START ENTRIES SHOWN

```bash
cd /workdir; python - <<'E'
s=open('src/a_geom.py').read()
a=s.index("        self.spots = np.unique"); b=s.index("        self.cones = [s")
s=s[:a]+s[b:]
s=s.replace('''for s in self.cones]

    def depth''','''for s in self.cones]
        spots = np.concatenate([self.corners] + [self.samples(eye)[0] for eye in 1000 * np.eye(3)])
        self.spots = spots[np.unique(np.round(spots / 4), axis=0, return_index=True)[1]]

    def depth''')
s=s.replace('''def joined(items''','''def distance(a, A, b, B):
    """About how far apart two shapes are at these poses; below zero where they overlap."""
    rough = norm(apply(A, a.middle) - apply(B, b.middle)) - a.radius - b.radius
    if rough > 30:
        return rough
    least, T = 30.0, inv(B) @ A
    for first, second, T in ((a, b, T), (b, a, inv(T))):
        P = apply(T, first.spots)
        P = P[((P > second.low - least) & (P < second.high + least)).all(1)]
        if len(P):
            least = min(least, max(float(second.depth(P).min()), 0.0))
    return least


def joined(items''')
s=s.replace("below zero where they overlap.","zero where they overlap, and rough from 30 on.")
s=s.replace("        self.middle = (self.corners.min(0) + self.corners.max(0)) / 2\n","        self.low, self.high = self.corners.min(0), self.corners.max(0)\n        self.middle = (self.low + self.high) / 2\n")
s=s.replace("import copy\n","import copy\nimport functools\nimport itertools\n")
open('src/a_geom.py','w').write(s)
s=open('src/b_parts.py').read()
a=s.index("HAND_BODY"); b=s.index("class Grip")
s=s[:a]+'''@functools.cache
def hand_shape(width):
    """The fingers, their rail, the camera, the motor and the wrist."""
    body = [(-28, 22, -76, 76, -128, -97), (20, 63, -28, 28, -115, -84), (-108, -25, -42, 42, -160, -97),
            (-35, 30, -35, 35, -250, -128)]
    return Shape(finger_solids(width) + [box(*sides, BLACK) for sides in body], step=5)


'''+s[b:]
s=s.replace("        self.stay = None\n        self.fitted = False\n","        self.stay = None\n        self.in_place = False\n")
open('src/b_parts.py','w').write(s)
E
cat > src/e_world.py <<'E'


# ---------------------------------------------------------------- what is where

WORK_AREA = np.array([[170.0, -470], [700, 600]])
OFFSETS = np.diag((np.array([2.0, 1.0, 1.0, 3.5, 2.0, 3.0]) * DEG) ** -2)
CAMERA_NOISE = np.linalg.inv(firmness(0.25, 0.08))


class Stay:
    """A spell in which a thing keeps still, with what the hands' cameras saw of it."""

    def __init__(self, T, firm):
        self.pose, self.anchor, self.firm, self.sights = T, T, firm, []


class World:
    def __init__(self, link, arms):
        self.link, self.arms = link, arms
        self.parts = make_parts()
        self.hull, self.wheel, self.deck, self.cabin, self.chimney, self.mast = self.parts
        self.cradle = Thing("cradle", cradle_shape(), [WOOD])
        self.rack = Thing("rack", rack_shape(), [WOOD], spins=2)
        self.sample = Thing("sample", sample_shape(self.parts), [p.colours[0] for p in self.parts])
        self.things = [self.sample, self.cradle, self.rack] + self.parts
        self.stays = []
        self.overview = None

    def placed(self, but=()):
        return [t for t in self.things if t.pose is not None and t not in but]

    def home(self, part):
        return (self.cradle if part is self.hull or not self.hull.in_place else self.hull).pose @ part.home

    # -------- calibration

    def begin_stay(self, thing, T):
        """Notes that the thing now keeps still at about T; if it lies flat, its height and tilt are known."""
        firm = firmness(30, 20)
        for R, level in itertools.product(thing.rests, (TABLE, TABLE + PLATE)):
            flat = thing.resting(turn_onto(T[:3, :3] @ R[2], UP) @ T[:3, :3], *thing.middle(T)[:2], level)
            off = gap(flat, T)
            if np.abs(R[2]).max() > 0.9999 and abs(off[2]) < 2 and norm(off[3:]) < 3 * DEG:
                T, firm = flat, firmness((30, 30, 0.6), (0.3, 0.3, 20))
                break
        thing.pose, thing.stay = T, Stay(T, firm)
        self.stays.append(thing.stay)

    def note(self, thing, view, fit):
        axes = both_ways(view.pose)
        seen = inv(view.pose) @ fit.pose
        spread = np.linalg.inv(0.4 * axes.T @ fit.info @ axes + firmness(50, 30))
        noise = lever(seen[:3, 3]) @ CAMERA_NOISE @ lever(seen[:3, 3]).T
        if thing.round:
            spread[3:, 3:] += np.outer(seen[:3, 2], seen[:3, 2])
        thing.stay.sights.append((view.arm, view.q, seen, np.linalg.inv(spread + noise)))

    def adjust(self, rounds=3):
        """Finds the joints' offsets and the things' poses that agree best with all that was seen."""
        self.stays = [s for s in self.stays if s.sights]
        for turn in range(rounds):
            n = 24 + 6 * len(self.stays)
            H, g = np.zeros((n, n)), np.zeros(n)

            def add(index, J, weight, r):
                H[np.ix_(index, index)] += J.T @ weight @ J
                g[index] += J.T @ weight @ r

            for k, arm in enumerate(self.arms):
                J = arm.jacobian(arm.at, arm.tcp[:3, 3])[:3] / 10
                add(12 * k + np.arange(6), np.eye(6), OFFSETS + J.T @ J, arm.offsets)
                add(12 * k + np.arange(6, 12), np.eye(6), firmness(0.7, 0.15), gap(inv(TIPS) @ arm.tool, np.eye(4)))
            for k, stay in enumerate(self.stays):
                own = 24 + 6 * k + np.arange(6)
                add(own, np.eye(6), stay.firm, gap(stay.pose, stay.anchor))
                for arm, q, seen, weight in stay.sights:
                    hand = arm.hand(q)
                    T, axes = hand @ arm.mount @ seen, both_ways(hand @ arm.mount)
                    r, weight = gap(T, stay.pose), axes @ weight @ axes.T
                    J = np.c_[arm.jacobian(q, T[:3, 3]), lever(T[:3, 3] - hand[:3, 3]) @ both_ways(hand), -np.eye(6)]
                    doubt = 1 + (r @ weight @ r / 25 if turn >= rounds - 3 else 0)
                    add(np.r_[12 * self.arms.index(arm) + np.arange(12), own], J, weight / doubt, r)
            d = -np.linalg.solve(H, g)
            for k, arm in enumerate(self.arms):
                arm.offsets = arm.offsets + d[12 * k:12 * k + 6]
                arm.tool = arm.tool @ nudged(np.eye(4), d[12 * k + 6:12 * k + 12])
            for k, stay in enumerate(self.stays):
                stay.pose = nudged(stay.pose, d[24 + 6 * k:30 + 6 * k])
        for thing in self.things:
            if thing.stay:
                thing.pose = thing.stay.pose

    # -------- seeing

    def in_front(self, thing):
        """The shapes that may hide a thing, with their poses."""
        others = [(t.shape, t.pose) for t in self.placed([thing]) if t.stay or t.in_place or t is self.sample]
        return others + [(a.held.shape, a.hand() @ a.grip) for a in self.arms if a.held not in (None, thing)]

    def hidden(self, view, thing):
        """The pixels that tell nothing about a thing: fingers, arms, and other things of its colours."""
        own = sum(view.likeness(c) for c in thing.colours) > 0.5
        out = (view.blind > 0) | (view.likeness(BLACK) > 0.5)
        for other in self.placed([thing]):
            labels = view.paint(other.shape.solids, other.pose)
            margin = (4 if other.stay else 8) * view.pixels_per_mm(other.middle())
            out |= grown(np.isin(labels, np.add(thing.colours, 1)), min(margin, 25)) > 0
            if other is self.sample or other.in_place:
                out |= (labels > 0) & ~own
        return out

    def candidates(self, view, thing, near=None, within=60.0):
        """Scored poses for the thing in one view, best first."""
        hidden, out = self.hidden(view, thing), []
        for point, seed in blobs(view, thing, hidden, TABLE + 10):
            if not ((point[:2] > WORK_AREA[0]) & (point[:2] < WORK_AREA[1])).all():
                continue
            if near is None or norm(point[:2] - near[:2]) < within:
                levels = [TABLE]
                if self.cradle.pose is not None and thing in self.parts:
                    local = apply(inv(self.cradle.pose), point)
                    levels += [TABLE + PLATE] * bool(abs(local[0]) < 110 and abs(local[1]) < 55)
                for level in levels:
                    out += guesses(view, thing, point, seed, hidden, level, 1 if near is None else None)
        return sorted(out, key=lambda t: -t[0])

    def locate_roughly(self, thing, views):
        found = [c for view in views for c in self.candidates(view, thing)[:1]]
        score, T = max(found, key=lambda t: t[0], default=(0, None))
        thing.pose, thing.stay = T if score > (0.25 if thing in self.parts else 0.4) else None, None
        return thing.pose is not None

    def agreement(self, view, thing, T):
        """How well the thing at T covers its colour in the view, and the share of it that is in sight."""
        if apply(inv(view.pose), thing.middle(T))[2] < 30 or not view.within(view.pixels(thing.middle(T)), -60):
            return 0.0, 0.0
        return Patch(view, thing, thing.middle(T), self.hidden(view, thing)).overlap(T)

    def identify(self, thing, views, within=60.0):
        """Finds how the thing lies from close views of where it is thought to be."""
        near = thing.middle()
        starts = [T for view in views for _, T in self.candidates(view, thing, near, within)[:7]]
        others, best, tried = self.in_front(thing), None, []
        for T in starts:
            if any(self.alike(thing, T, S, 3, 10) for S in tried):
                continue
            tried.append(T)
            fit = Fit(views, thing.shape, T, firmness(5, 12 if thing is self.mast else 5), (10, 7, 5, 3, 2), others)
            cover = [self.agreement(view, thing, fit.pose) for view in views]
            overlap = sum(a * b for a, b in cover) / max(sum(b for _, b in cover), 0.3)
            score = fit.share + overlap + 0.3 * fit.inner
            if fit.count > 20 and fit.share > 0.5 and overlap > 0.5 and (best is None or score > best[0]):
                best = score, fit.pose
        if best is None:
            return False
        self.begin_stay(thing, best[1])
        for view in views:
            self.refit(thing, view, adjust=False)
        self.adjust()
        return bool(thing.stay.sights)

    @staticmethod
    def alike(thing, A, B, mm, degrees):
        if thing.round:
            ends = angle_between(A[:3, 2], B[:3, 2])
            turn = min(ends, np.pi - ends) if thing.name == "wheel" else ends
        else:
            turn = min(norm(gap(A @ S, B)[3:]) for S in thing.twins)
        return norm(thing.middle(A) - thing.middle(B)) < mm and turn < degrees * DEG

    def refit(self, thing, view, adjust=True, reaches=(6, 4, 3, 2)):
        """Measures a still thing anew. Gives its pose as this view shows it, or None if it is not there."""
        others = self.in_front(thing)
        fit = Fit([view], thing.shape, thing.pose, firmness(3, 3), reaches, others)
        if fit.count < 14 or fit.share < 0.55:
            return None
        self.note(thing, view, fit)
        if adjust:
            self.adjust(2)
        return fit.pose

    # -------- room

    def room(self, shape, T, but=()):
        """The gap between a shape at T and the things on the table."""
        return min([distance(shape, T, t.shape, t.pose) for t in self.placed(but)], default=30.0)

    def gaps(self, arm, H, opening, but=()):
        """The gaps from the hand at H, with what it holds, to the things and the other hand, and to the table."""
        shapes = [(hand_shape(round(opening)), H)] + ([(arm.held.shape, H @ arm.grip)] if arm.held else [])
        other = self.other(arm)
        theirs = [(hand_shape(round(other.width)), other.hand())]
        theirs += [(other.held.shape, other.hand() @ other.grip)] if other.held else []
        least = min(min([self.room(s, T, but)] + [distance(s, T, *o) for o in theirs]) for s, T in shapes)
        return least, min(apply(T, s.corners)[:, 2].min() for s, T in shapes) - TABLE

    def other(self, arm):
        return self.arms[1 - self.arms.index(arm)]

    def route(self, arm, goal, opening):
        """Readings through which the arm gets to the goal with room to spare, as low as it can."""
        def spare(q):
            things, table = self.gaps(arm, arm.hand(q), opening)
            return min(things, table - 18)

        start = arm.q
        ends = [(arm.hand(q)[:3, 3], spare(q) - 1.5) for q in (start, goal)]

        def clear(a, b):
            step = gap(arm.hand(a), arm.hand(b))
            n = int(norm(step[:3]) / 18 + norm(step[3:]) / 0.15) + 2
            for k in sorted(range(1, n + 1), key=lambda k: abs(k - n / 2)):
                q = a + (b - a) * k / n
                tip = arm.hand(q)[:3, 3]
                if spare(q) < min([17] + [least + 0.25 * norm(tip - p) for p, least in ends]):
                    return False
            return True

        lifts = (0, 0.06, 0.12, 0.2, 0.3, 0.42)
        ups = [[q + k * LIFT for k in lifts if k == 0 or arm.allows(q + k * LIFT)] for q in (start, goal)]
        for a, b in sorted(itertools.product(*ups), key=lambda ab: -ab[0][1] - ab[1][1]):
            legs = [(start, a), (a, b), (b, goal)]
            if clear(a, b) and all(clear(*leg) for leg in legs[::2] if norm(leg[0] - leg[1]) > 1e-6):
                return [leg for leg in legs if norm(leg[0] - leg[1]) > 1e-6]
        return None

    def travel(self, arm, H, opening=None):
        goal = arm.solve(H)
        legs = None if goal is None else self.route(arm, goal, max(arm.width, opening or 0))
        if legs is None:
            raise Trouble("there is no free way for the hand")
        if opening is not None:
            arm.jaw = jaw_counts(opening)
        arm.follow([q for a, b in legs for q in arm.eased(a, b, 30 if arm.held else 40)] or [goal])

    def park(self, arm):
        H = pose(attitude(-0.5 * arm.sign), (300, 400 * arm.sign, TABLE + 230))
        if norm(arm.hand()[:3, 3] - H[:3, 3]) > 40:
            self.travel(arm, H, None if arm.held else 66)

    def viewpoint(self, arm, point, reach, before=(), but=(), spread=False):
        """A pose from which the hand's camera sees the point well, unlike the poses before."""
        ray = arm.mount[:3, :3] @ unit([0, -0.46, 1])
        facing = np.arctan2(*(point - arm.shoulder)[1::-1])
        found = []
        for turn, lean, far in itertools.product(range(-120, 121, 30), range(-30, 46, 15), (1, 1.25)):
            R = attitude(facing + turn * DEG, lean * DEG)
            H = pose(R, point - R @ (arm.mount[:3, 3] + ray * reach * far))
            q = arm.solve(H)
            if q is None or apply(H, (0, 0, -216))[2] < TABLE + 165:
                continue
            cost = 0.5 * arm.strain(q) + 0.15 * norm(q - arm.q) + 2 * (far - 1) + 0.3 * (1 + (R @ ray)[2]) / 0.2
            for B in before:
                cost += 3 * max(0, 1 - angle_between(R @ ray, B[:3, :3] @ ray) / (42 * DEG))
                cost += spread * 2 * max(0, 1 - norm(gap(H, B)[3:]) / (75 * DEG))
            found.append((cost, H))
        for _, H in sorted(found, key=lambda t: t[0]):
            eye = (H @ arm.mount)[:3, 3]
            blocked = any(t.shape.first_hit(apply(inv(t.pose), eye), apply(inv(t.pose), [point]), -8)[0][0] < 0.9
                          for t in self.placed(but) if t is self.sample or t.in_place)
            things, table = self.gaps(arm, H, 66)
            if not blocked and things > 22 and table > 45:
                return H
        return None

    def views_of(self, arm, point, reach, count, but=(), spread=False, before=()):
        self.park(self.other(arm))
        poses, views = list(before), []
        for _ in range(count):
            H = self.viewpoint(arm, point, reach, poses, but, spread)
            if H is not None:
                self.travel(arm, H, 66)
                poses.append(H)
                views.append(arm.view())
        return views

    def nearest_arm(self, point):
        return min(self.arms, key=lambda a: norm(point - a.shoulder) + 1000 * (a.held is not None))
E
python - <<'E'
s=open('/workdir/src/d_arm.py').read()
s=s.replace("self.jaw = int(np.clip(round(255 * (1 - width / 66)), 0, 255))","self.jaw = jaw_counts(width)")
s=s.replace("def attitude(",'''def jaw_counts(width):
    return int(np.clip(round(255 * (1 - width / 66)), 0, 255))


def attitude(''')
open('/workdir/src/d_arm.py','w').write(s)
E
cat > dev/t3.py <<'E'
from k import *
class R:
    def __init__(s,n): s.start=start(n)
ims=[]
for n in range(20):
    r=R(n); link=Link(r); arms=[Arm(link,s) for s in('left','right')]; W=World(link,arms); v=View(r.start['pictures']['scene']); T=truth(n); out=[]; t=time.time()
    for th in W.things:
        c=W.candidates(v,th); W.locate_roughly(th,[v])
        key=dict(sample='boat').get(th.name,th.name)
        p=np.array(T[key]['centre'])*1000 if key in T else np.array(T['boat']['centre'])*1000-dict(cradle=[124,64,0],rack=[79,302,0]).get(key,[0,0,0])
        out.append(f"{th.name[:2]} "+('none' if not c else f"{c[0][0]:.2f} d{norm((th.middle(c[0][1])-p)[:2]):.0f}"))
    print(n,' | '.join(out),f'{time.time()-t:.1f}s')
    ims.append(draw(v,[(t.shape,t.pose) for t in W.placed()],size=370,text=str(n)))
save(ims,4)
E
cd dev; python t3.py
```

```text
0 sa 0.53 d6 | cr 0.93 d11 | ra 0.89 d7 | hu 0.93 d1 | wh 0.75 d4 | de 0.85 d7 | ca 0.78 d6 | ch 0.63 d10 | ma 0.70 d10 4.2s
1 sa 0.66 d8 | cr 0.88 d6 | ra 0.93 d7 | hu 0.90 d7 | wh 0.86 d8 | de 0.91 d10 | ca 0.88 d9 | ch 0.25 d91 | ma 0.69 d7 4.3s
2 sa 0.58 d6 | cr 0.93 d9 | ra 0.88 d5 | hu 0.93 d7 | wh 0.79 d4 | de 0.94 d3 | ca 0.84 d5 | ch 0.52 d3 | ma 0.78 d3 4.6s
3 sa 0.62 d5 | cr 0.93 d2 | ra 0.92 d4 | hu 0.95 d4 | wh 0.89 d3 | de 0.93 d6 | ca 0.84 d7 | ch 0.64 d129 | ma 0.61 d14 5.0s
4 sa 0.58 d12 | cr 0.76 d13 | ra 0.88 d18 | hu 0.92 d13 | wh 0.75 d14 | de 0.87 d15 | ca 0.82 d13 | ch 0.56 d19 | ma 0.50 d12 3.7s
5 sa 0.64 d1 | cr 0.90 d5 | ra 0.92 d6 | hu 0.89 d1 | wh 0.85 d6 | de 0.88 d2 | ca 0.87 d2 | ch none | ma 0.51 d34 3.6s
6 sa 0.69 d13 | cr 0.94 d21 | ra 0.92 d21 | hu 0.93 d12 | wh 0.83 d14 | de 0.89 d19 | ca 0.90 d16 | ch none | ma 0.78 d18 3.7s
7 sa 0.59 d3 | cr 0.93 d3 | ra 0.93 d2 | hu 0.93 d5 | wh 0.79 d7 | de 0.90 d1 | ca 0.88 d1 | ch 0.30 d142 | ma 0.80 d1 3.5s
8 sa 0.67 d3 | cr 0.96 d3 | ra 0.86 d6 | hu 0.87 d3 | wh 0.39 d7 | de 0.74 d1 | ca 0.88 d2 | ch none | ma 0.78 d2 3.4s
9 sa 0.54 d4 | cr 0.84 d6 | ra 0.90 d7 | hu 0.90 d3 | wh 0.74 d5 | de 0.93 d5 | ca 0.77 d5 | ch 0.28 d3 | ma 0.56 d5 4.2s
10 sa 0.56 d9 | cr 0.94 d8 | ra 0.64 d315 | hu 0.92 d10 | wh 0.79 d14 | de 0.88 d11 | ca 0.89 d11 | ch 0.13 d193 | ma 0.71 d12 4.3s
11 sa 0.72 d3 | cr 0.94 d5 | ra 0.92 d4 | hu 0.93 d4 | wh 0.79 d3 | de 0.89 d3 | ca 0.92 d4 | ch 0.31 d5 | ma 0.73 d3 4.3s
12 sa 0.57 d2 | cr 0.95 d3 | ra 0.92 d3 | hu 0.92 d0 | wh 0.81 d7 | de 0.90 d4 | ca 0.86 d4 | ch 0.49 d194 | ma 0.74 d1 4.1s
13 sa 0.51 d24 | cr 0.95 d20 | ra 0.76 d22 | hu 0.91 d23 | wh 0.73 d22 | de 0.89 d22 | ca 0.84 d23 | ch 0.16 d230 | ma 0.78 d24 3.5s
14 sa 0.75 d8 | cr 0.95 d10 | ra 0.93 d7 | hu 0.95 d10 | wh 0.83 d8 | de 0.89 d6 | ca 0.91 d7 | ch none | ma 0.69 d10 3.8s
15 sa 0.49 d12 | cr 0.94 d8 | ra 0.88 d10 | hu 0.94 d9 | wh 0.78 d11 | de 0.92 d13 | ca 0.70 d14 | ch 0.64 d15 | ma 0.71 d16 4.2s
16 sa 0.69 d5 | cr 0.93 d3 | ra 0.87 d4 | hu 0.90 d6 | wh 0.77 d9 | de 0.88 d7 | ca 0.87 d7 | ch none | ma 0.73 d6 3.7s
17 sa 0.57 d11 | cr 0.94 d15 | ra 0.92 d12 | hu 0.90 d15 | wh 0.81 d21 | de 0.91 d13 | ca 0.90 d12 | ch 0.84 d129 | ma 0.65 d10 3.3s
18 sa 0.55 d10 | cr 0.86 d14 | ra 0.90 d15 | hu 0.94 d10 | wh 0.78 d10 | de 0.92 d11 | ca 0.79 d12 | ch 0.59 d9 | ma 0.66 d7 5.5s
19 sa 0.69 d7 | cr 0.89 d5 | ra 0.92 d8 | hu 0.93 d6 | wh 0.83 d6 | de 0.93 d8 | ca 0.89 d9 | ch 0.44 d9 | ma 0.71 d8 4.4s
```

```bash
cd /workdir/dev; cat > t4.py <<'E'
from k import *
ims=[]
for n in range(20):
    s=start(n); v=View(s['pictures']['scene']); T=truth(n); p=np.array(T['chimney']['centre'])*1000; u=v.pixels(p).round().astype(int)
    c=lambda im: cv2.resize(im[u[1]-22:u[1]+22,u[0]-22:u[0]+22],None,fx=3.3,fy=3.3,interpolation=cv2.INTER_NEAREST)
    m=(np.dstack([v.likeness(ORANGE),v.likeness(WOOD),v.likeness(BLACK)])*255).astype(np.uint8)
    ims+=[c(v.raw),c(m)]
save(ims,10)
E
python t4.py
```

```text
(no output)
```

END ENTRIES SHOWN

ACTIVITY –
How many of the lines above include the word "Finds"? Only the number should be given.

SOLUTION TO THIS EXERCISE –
2